A proposta inicial do diploma, divulgada em março, tinha gerado debate em torno do valor do seguro exigido, das obrigações impostas aos operadores responsáveis pelos testes e do peso burocrático do processo de licenciamento. A versão agora publicada mantém os requisitos de segurança considerados essenciais, mas introduz simplificações administrativas.
Processo de licenciamento torna-se menos burocrático
Uma das principais alterações passa pela redução da carga administrativa associada à obtenção das licenças. Os pedidos passam a ser totalmente desmaterializados e assentam parcialmente num modelo de autocertificação.
Assim, deixa de ser necessária a realização de vistorias prévias em todas as situações. Em vez disso, as entidades promotoras dos testes deverão apresentar uma declaração através da qual assumem o cumprimento das exigências legais e técnicas aplicáveis.
Essa declaração inclui igualmente a responsabilidade pela implementação de medidas de cibersegurança destinadas a impedir acessos indevidos aos sistemas dos veículos e a proteger a integridade tecnológica dos ensaios.
O diploma estabelece ainda que licenças emitidas por outros países poderão ser reconhecidas no prazo máximo de 45 dias, uma medida que poderá facilitar a realização de testes em Portugal por empresas que já desenvolvem projetos de condução autónoma noutros mercados.
Limites de velocidade e “caixa negra” obrigatória
Os veículos abrangidos por este regime ficam sujeitos a condições específicas de circulação durante os ensaios. Entre elas está uma limitação adicional de velocidade: os automóveis em teste terão de circular 20 quilómetros por hora abaixo do limite máximo permitido na via.
Na prática, numa estrada onde o limite seja de 50 quilómetros por hora, um veículo autónomo em fase de testes não poderá exceder os 30 quilómetros por hora.
Outra das exigências previstas é a instalação obrigatória de um sistema de registo de dados semelhante a uma “caixa negra”. Este equipamento deverá recolher informação a uma frequência de dez registos por segundo, armazenando dados relevantes sobre a operação do veículo.
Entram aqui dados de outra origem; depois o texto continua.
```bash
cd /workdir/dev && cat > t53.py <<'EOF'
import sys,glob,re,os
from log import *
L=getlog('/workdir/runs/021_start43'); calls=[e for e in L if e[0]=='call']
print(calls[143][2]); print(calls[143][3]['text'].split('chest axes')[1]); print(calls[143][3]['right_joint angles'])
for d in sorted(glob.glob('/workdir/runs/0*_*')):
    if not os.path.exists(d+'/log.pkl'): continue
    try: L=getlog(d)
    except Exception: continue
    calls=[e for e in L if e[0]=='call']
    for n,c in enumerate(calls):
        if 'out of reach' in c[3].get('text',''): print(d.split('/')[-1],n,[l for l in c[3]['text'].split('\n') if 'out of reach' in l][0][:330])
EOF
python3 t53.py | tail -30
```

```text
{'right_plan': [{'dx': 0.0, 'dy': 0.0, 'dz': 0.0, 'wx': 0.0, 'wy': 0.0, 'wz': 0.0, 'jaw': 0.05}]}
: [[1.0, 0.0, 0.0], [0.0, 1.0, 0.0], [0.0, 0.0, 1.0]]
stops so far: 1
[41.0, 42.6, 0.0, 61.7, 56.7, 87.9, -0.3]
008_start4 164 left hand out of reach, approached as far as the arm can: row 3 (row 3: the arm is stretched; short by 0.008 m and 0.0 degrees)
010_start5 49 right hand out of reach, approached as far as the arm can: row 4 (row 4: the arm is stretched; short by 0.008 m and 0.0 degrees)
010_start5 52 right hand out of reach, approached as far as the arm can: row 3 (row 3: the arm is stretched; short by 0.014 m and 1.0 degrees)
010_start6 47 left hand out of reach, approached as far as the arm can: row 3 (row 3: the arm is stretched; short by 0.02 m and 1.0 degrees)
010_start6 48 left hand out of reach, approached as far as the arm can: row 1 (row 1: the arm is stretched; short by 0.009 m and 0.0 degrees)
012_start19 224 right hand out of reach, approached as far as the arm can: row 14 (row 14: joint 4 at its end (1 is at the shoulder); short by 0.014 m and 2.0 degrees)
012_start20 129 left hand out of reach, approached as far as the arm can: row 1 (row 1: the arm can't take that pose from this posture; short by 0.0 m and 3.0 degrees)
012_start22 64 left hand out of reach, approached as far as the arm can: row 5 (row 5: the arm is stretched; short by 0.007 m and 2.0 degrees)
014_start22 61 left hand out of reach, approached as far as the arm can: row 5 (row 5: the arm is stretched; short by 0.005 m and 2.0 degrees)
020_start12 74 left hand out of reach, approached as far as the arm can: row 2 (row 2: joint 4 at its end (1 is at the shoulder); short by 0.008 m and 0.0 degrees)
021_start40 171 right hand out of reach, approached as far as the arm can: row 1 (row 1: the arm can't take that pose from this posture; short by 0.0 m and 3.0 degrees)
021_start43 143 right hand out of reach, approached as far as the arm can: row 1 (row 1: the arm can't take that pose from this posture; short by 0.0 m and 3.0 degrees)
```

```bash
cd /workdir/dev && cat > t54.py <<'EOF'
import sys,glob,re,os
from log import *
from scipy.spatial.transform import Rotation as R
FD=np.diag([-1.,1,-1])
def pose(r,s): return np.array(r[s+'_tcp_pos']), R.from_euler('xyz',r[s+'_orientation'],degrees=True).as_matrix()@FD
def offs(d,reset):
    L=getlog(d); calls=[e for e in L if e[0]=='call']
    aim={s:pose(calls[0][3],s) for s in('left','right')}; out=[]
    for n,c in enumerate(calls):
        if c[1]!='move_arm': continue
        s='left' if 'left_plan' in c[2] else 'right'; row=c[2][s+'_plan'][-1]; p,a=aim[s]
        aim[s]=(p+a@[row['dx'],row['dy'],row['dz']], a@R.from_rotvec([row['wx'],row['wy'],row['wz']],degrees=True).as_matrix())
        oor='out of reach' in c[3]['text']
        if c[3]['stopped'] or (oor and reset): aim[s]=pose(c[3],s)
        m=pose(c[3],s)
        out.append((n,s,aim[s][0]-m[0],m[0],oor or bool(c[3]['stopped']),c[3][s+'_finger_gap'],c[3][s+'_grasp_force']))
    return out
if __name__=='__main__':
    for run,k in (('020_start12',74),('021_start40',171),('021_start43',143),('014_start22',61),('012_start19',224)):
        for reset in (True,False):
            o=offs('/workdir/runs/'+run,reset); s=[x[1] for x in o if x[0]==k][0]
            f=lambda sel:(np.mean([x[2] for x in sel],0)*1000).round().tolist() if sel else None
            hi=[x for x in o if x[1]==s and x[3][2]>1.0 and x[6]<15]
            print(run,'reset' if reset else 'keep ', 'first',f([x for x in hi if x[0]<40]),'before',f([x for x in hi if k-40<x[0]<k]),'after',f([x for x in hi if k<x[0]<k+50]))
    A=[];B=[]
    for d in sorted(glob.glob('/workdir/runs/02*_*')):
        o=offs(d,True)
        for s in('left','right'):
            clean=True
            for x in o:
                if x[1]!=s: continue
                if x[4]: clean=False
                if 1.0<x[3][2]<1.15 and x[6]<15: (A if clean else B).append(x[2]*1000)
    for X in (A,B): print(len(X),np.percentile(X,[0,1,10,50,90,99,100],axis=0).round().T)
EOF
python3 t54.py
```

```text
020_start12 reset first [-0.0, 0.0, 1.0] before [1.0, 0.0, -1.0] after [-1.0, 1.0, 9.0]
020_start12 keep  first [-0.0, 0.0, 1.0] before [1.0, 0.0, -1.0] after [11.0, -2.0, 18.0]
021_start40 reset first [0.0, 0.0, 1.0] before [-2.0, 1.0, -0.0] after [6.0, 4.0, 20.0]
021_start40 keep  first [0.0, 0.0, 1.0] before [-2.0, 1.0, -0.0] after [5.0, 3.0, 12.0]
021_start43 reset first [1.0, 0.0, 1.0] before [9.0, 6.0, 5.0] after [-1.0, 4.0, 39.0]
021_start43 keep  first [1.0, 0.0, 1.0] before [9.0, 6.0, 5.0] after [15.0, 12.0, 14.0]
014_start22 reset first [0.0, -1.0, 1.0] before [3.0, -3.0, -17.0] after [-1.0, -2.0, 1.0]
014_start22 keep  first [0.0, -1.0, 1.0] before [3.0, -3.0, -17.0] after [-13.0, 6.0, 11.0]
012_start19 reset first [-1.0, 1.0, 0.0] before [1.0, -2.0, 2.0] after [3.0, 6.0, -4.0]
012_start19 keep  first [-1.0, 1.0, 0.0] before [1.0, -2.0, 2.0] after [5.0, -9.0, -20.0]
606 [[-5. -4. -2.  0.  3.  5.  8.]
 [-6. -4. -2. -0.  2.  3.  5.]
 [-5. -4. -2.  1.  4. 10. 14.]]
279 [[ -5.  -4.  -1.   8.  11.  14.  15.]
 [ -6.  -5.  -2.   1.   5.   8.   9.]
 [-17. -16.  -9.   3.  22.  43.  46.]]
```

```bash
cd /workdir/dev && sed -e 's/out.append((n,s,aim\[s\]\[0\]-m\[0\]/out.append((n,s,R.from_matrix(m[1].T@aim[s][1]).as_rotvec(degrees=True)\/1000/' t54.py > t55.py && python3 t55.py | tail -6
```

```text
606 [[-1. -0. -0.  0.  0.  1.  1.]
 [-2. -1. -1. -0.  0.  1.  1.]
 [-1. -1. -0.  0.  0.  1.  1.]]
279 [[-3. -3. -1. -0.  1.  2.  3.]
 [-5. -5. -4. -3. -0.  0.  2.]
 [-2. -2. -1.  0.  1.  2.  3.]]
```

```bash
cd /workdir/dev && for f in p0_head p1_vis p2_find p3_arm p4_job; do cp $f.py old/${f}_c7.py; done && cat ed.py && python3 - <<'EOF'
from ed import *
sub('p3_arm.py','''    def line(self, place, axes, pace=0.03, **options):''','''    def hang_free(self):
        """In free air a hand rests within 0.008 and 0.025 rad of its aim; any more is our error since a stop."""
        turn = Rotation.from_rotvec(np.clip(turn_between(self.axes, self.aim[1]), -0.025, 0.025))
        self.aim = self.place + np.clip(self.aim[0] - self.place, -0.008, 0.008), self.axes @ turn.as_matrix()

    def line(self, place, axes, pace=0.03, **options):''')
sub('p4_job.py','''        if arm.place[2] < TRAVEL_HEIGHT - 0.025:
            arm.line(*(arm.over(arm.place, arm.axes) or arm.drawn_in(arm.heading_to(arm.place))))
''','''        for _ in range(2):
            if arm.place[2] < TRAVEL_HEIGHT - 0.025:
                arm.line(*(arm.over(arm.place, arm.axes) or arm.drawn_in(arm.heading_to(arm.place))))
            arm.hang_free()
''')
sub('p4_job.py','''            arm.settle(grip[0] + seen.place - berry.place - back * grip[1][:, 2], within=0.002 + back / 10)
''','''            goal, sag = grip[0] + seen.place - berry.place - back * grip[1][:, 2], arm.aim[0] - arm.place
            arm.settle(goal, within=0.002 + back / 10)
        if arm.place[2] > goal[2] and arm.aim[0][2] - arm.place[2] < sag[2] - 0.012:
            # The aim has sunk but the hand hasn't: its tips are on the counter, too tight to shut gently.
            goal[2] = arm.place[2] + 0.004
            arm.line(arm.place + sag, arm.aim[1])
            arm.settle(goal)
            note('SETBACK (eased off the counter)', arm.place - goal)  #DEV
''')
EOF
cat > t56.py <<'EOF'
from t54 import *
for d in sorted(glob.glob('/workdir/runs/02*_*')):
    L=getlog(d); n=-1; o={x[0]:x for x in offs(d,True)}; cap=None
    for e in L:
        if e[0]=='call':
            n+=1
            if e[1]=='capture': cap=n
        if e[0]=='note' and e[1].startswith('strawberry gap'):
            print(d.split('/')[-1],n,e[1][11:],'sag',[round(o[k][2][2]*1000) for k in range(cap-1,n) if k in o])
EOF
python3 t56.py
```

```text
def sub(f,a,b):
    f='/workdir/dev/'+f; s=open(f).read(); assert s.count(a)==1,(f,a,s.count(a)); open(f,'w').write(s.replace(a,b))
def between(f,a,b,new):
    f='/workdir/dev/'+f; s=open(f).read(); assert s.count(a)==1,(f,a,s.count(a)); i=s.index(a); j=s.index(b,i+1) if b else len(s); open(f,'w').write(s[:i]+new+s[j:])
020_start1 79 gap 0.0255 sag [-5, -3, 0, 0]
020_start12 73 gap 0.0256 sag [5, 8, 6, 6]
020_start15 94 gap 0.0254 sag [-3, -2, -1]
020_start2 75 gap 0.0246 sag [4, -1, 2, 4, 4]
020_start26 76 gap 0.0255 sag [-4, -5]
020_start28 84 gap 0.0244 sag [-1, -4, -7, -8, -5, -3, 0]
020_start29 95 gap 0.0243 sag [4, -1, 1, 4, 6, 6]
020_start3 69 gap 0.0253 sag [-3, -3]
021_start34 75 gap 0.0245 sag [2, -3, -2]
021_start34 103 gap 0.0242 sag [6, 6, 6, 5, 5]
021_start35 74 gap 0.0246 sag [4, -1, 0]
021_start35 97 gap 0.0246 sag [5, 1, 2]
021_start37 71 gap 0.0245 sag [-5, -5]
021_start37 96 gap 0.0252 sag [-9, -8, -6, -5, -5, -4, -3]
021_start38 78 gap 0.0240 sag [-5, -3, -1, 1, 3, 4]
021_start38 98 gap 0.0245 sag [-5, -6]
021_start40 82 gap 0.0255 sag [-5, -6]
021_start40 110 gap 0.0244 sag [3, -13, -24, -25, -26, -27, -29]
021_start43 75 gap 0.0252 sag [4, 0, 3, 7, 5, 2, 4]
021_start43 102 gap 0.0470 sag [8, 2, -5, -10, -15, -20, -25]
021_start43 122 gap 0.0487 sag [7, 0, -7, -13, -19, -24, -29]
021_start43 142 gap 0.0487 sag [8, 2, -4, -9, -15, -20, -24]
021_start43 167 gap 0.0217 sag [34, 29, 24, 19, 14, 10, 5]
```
Entre os elementos que terão de ficar registados encontram-se informações relacionadas com a velocidade, as travagens efetuadas e a comunicação estabelecida entre o veículo e a infraestrutura envolvente.
Em caso de acidente ou incidente, estes dados poderão ser utilizados pelas autoridades para determinar as circunstâncias da ocorrência. O diploma prevê ainda que a ausência de registos ou a omissão de informação considerada relevante possa conduzir à suspensão da licença atribuída para os testes.